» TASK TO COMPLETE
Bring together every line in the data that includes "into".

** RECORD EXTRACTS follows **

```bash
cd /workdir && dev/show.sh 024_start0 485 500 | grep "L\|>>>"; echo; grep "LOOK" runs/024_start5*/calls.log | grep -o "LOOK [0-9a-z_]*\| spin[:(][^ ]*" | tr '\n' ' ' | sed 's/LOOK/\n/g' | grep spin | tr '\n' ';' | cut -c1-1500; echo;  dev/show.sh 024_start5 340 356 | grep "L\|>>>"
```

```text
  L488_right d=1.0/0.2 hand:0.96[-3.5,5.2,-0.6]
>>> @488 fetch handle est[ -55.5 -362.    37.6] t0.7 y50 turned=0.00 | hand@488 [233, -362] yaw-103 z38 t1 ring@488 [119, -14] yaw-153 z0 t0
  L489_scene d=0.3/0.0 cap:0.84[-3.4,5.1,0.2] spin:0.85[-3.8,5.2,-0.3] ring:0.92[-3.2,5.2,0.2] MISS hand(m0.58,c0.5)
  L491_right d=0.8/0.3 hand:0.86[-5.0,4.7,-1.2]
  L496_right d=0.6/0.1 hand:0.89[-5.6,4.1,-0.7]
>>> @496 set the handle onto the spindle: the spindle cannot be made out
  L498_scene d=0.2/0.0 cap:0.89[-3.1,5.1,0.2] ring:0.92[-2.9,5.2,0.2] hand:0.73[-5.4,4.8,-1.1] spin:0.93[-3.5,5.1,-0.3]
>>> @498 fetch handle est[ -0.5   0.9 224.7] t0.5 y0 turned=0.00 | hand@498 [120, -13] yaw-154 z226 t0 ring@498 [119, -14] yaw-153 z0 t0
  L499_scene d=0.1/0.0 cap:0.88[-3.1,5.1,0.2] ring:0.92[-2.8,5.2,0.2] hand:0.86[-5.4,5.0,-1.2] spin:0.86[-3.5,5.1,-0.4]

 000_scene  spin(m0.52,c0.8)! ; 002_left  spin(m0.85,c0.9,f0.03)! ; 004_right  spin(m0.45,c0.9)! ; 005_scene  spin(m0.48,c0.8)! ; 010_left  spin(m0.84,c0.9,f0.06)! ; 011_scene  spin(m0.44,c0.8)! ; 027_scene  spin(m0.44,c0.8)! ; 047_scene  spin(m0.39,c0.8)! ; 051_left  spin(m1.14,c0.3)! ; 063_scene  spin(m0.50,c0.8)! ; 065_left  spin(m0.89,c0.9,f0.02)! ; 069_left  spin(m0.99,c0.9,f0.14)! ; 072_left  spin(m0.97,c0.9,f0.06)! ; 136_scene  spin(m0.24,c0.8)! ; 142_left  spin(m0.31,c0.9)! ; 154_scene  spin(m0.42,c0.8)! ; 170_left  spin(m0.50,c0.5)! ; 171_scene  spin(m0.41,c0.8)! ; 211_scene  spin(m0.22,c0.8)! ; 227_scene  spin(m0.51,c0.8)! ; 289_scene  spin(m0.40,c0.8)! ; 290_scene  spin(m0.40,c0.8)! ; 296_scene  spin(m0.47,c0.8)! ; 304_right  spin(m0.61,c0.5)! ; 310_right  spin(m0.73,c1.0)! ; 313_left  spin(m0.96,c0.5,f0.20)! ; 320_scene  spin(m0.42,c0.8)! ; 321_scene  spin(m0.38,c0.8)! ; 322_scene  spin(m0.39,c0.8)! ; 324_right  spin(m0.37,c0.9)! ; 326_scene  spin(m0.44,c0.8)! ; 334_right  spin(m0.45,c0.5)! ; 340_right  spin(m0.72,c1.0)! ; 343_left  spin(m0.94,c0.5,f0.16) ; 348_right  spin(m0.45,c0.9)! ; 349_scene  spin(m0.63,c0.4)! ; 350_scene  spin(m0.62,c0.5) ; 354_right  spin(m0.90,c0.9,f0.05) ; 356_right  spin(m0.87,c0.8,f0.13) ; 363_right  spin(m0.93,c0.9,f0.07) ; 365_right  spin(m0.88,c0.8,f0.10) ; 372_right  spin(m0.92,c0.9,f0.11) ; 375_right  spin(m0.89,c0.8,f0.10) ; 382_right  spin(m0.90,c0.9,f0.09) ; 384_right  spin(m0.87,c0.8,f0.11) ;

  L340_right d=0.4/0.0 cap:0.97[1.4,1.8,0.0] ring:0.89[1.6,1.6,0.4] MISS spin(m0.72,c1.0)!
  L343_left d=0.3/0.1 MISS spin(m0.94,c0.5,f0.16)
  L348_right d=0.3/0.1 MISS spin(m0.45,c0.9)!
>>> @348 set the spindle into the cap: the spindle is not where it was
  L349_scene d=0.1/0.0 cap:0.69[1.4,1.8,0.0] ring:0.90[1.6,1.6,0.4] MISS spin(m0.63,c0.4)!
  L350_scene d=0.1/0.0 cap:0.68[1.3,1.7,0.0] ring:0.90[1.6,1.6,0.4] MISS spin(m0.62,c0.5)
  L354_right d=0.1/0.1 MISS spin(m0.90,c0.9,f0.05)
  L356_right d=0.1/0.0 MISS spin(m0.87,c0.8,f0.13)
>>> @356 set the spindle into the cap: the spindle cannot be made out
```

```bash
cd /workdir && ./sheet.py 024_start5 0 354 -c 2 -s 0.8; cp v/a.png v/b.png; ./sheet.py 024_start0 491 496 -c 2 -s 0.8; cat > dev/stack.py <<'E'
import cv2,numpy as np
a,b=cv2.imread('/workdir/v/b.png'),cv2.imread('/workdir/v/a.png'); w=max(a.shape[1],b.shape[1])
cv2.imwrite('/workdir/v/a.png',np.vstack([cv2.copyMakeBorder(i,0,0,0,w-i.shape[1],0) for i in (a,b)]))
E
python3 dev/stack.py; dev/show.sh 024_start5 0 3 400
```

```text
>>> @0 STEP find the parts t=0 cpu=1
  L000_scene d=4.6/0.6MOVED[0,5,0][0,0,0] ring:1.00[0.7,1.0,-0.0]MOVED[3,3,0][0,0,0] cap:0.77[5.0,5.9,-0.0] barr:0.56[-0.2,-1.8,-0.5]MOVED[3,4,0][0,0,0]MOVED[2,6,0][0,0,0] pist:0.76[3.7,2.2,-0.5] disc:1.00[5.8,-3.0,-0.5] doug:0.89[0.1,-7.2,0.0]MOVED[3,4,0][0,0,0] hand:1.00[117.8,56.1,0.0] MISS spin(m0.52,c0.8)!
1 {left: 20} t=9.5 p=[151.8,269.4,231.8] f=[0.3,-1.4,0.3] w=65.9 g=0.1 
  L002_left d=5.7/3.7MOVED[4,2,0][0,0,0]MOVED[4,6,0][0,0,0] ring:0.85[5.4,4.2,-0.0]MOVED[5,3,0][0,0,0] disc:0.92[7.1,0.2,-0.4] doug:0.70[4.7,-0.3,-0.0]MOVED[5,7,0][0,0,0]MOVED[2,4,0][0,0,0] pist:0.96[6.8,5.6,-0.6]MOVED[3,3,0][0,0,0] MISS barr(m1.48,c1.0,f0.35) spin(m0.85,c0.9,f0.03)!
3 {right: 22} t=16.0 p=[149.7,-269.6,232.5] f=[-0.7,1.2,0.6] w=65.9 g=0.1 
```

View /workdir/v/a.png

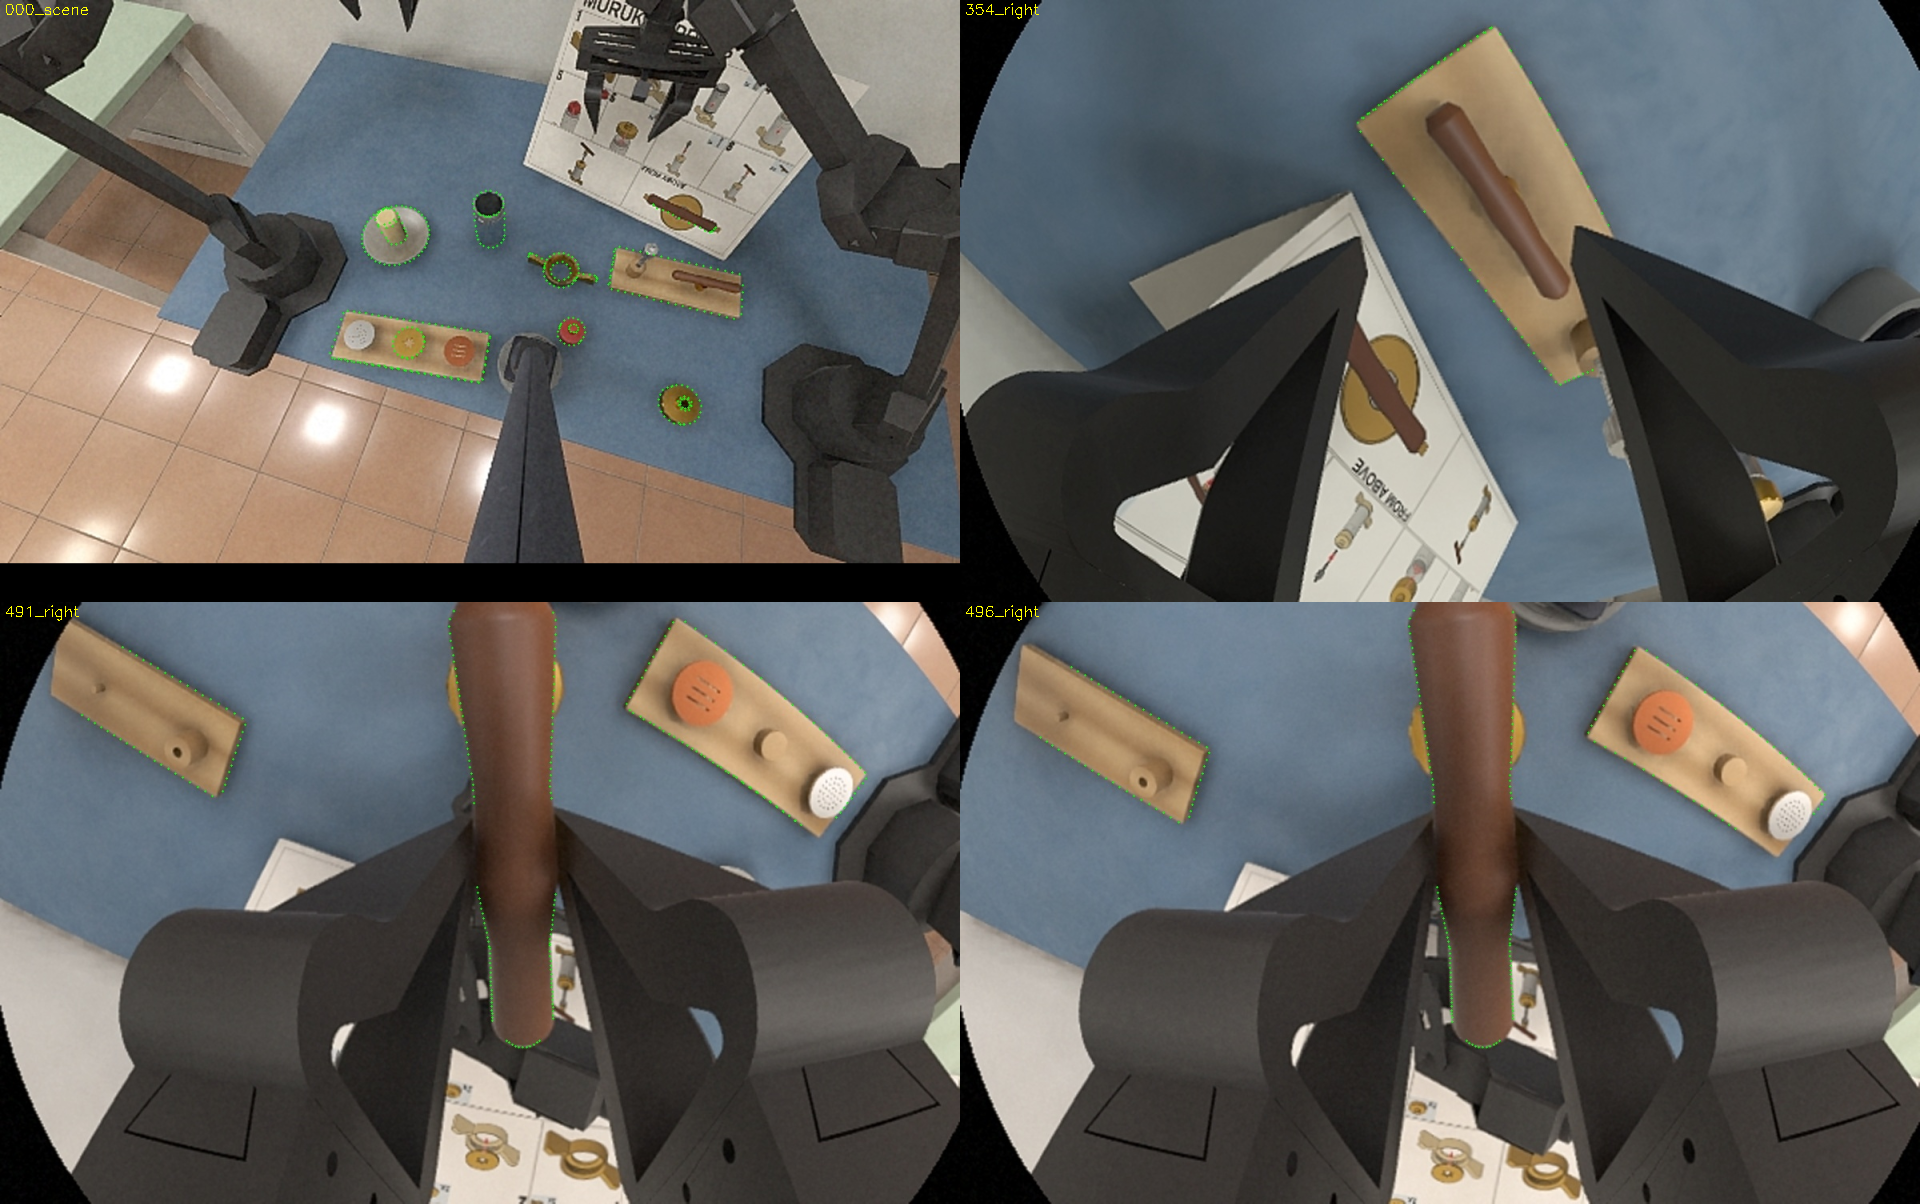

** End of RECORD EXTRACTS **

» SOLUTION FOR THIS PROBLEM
>>> @348 set the spindle into the cap: the spindle is not where it was
>>> @356 set the spindle into the cap: the spindle cannot be made out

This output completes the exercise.